Persoalan yang disampaikan itu, terkait cuti roster yang dinilai tak adil, ketiadaan AC pada unit Dump Truk (DT) yang beroperasional, peraturan perusahaan yang tertutup, serta nasib para pekerja lama yang tak kunjung diangkat statusnya.
Terlihat perdebatan panjang dan tekanan dari pihak legislatif, pimpinan rapat Wakil Ketua Komisi III DPRD Tanah Bumbu, I Wayan Sudarma, akhirnya membacakan tujuh isi rekomendasi, dan hasil kesepakatan yang mengharuskan pihak manajemen perusahaan PT TCM mematuhinya.
Selain itu, pimpinan rapat DPRD juga mengingatkan kepada perusahaan PT TCM terkait, bahwa rekomendasi yang disampaikan ini memiliki kekuatan hukum dalam fungsi pengawasan legislatif.
“Perusahaan PT TCM diminta untuk melaporkan progres tindak lanjut secara tertulis setiap dua minggu sekali kepada DPRD setempat,” tegasnya.
Menanggapi hasil keputusan yang berpihak pada buruh tersebut, Muhammad Yusriadi Sembiring mengungkapkan rasa puasnya.
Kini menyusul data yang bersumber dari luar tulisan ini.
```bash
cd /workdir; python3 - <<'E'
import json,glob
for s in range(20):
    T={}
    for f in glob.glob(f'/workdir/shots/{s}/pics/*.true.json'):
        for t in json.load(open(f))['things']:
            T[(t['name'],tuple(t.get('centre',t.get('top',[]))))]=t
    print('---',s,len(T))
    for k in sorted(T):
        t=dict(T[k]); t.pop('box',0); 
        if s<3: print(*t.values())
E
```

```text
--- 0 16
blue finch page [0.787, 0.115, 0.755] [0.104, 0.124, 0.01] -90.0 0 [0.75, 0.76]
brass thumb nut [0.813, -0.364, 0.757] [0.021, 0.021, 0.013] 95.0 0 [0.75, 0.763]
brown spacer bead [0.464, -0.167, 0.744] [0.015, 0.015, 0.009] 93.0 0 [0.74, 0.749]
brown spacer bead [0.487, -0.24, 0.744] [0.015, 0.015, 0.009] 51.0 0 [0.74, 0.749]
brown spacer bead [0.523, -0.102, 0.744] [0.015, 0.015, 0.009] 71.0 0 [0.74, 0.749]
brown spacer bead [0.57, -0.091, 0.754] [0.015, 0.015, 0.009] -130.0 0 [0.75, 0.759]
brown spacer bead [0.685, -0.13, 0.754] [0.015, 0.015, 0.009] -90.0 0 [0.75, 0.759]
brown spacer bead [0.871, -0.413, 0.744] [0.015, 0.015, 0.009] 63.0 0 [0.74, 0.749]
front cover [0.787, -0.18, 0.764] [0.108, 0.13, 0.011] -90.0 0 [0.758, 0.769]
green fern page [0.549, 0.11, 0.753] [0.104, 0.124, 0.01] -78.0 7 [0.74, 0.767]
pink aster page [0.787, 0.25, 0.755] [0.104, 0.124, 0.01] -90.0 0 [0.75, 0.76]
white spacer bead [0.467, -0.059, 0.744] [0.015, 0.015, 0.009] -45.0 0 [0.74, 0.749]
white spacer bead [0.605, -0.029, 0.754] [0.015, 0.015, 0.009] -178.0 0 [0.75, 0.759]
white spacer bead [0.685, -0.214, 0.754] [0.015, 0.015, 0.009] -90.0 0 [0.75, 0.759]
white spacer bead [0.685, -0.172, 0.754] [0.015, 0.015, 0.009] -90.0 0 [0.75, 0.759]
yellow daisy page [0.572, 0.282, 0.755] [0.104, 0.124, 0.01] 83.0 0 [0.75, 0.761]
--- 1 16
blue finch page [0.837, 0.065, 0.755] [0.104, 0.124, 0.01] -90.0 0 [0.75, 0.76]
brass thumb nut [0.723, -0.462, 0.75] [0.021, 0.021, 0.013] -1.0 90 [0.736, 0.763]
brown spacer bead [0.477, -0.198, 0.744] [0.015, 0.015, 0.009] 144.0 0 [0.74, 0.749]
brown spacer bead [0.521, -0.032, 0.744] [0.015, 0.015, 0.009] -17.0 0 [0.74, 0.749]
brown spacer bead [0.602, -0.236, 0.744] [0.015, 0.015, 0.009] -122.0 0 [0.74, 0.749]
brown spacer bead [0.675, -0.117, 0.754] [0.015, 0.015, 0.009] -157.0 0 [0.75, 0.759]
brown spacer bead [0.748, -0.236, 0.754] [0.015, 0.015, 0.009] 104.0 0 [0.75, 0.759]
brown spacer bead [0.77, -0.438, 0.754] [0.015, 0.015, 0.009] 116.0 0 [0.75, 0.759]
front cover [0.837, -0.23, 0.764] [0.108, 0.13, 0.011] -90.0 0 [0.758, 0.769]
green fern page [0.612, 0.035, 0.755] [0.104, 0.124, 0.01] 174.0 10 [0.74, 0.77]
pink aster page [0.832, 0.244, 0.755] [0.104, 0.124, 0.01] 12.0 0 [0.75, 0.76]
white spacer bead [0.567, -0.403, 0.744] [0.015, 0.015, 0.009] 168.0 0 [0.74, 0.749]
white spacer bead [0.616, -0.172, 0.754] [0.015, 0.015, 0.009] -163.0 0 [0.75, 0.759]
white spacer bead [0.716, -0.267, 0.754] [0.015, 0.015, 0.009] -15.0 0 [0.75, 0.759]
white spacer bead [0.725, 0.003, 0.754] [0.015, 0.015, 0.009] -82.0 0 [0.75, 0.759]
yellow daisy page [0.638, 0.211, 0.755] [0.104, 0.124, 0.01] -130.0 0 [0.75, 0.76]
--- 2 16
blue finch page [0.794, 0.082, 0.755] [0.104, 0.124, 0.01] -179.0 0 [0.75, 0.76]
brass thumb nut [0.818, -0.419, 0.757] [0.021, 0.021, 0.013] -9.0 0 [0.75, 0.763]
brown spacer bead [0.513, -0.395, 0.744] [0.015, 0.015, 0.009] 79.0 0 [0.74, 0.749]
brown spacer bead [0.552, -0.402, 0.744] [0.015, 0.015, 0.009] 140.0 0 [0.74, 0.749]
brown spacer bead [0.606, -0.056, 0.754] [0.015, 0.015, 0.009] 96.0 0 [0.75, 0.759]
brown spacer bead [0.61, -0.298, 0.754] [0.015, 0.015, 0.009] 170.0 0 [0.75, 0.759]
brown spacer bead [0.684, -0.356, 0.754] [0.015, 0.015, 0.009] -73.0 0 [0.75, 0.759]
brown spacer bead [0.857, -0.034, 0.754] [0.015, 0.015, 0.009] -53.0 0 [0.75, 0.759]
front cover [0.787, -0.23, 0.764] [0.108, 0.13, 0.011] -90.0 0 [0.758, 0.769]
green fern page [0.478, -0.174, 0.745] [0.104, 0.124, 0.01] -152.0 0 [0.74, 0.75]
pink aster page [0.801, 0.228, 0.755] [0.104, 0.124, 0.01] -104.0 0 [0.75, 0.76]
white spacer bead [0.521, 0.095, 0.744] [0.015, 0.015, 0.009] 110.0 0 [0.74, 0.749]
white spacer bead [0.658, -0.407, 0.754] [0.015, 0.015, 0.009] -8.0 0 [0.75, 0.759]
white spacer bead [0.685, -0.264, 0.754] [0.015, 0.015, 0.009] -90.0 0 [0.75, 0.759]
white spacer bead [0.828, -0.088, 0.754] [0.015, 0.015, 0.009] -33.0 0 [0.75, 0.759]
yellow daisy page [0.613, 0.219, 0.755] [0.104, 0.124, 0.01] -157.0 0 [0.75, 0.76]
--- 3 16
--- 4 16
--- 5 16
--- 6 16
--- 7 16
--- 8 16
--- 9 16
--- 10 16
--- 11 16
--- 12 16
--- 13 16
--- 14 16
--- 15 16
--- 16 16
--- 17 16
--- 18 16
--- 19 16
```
Namun, ia memastikan bahwa pihak serikat tidak akan lengah dan akan terus mengawasi gerak-gerik perusahaan di lapangan.
“Dari hasil kesimpulan rapat ini, tentunya kami terus berkoordinasi dengan DPRD, karena tujuh rekomendasi ini memang sesuai dengan keinginan para pekerja,” sebut Sembiring.
Selain itu, Sembiring juga menyampaikan peringatan kepada pihak manajemen PT TCM jika mereka mencoba untuk bermain-main dengan kesepakatan yang telah disetujui bersama.
“Seandainya nanti tujuh kesepakatan dimaksud tidak berjalan sebagaimana mestinya, maka untuk selanjutnya kami akan mengadu kembali dan meminta bantuan ke pihak DPRD Provinsi Kalsel,” bebernya.
Terpantau sejumlah awak media, bahwa RDP dewan bersama perusahaan PT TCM dan serikat buruh, serta instansi terkait berjalan sesuai dengan aturan dan fungsi dewan.